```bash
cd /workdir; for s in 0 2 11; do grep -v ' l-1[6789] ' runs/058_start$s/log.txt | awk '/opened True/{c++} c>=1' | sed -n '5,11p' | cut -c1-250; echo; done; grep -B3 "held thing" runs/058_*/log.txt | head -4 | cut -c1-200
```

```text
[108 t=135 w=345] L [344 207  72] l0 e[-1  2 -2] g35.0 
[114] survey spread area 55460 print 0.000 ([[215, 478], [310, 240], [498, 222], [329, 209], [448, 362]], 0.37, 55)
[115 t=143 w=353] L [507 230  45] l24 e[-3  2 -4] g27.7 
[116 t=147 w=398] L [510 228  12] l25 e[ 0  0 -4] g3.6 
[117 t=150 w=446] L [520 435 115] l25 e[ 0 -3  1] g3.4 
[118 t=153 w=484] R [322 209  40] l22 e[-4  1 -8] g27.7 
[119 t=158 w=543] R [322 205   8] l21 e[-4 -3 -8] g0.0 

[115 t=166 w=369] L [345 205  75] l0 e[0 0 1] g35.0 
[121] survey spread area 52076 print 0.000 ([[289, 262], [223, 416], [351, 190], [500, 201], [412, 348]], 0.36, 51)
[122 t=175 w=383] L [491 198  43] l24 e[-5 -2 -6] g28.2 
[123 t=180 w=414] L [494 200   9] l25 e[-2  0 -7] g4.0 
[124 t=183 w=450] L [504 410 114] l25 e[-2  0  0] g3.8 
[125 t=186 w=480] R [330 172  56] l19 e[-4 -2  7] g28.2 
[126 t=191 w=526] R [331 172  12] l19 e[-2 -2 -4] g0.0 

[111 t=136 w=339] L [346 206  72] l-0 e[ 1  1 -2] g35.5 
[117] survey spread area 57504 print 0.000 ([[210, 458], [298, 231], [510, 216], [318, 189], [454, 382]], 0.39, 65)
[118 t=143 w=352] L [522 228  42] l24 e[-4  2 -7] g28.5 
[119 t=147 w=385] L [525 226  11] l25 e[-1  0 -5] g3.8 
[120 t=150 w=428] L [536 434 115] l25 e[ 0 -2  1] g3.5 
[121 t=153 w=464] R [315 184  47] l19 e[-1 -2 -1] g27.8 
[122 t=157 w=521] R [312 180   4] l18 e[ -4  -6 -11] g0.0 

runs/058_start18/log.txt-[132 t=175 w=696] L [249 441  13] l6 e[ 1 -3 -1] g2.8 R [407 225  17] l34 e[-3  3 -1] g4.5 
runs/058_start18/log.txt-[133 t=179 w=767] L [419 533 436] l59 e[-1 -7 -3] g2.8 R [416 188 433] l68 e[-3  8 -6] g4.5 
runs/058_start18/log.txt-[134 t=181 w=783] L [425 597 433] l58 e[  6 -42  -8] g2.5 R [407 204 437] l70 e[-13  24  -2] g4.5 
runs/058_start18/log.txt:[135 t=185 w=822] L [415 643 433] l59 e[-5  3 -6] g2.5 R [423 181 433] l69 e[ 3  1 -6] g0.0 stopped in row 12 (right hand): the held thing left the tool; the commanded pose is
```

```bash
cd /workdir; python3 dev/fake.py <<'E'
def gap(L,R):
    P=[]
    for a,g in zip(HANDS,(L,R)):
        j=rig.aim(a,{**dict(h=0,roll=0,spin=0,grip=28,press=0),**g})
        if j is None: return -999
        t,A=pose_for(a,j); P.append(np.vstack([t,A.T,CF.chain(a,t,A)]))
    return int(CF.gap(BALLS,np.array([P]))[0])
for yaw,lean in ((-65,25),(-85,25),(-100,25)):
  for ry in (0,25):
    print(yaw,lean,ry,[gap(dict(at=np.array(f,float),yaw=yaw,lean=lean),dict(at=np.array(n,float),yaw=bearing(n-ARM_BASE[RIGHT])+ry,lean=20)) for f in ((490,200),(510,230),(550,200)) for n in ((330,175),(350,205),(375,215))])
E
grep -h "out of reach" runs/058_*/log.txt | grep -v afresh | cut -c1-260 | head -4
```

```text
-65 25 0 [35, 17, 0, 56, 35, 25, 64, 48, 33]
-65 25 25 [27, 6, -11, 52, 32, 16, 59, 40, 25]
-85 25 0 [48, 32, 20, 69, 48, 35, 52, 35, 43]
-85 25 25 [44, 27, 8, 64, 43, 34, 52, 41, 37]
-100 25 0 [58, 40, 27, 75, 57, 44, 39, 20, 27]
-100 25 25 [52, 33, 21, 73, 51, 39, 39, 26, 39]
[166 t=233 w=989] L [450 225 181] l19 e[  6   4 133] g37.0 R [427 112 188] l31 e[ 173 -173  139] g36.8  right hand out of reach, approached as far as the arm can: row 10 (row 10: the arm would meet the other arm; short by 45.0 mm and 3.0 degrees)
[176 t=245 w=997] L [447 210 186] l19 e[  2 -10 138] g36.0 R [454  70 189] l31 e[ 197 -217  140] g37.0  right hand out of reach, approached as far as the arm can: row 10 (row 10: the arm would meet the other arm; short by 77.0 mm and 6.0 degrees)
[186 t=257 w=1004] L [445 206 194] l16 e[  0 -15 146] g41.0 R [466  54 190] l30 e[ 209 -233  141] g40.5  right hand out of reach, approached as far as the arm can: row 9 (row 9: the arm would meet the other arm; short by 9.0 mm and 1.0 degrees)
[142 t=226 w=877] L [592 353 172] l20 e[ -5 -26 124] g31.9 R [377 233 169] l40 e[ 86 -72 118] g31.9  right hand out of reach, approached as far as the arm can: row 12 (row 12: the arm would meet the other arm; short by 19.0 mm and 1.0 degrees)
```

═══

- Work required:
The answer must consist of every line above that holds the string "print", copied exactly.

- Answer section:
[114] survey spread area 55460 print 0.000 ([[215, 478], [310, 240], [498, 222], [329, 209], [448, 362]], 0.37, 55)
[121] survey spread area 52076 print 0.000 ([[289, 262], [223, 416], [351, 190], [500, 201], [412, 348]], 0.36, 51)
[117] survey spread area 57504 print 0.000 ([[210, 458], [298, 231], [510, 216], [318, 189], [454, 382]], 0.39, 65)
    print(yaw,lean,ry,[gap(dict(at=np.array(f,float),yaw=yaw,lean=lean),dict(at=np.array(n,float),yaw=bearing(n-ARM_BASE[RIGHT])+ry,lean=20)) for f in ((490,200),(510,230),(550,200)) for n in ((330,175),(350,205),(375,215))])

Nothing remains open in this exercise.